Perlu kerja sama semua pihak menghadapi pandemi Covid-19, mulai dari masyarakat, fasilitas pelayanan kesehatan, maupun pemerintah. Jika tak ada dukungaan Pemerintah, rumah sakit tidak akan mampu lagi melayani seluruh penderita Covid-19 karena keterbatasannya. Masyarakat juga harus diberi edukasi jangan sampai menganggap remeh virus korona karena penyebarannya begitu cepat dan dapat berdampak fatal.

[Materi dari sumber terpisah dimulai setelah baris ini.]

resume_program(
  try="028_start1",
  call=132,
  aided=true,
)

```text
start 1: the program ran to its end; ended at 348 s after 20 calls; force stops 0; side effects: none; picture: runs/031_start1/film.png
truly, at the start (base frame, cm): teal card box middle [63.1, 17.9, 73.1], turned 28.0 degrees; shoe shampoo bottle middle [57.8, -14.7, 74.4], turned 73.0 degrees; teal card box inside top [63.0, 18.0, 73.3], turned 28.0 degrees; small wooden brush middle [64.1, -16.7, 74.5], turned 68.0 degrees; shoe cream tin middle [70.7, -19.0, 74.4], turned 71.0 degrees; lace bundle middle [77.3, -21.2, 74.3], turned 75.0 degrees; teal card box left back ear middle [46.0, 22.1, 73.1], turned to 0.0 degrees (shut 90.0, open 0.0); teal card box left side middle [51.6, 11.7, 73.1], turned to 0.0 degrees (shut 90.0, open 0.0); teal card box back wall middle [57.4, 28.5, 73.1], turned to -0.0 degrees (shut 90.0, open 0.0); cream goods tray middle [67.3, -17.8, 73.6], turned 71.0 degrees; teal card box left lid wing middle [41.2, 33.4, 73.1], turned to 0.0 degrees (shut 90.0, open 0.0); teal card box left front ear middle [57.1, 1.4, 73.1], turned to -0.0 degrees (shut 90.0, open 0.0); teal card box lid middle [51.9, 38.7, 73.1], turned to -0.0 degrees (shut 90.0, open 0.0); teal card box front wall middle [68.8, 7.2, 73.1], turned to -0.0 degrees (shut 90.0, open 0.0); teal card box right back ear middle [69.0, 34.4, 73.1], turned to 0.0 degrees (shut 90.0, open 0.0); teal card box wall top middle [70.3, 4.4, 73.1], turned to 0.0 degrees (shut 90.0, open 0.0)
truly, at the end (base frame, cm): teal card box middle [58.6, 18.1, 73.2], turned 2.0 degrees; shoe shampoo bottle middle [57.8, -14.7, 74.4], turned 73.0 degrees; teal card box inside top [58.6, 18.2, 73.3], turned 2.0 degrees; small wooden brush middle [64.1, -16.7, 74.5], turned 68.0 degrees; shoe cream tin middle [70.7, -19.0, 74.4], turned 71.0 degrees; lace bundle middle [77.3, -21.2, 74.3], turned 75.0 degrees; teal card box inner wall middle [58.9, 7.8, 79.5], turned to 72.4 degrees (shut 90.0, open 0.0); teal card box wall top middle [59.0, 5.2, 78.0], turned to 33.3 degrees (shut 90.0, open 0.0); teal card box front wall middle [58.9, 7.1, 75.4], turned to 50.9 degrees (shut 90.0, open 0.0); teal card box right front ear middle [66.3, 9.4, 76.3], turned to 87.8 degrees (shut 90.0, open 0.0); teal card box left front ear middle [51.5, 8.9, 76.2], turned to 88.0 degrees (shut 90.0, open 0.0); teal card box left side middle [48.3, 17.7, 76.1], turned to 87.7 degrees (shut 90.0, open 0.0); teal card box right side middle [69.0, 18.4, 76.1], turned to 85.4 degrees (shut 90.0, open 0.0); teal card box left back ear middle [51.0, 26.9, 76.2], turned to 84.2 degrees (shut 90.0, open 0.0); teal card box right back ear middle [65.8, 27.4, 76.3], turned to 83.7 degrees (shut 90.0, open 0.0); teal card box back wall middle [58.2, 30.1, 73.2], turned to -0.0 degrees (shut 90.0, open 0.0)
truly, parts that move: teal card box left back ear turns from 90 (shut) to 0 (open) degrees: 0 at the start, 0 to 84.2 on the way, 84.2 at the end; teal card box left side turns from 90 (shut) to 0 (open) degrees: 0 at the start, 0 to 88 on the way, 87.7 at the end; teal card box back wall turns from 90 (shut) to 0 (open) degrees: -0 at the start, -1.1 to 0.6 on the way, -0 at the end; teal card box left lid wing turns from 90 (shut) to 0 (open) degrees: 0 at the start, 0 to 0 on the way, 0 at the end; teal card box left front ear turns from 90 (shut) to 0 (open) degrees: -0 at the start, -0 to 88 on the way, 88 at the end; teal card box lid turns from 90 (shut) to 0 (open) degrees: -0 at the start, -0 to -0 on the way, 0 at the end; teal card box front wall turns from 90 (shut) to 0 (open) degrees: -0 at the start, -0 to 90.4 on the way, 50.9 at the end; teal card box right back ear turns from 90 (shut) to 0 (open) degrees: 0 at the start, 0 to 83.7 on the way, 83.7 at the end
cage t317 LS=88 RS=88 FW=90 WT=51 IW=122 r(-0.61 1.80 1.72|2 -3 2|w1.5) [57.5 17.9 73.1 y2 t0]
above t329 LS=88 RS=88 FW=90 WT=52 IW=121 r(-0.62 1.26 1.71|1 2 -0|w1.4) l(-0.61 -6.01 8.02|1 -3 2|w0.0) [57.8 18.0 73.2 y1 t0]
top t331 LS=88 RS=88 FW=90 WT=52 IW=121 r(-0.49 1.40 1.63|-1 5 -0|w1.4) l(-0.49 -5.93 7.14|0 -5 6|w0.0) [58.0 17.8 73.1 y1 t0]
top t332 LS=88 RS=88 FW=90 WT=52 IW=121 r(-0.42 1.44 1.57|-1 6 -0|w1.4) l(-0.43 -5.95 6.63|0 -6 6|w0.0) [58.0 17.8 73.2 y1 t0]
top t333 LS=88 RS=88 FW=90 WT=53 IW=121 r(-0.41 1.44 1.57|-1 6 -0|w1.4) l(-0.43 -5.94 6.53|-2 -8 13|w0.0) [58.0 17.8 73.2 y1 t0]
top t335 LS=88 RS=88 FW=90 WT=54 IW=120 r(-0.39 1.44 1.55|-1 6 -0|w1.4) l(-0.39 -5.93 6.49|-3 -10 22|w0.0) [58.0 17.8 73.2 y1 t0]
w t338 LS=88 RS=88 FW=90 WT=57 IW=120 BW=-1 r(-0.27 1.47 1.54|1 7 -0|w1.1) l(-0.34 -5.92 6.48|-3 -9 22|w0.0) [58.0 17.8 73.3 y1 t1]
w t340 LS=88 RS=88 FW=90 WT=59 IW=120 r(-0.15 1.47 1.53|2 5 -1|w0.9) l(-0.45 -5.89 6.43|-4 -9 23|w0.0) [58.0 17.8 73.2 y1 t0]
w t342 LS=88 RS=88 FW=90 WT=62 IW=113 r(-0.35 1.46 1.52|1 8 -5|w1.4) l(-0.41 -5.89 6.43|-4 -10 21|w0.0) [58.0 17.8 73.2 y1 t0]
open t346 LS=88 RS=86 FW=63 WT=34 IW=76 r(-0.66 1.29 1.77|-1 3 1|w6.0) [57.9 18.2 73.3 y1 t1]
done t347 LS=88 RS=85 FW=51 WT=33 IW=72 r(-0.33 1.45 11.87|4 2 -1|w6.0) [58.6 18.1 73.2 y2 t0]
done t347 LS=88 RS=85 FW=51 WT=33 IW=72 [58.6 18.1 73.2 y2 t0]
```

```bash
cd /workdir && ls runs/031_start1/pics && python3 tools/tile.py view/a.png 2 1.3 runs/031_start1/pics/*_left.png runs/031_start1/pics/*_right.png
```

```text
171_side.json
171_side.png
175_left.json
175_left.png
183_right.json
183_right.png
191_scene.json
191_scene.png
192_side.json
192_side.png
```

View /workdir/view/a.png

Melihat dari transmisi virus covid yang terkesan sangat mudah dan beresiko kepada orang disekitarnya, dengan menyerang sistem pernafasan melalui droplets atau percikan yang keluar saat seseorang yang menjadi carrier (penderita) sedang berbicara atau batuk, membuat sistem rumah sakit pun diperketat menggunakan standar operasional prosedur (SOP) manajemen infeksi yang tepat.Â
Kementrian kesehatan bahkan mengeluarkan himbauan tertulis yang tertera dalam surat nomor YR.03.03/III/III8/2020 yang ditujukan kepada salah satunya seluruh kepala rumah sakit dan jajaran untuk meniadakan atau menunda pelayanan elektif dengan fokus penanganan yang bersifat gawat darurat dan membutuhkan perawatan segera selain pelayanan untuk covid-19 itu sendiri. Hal tersebut menunjukan bahwa dampak dari covid-19 tidak main-main.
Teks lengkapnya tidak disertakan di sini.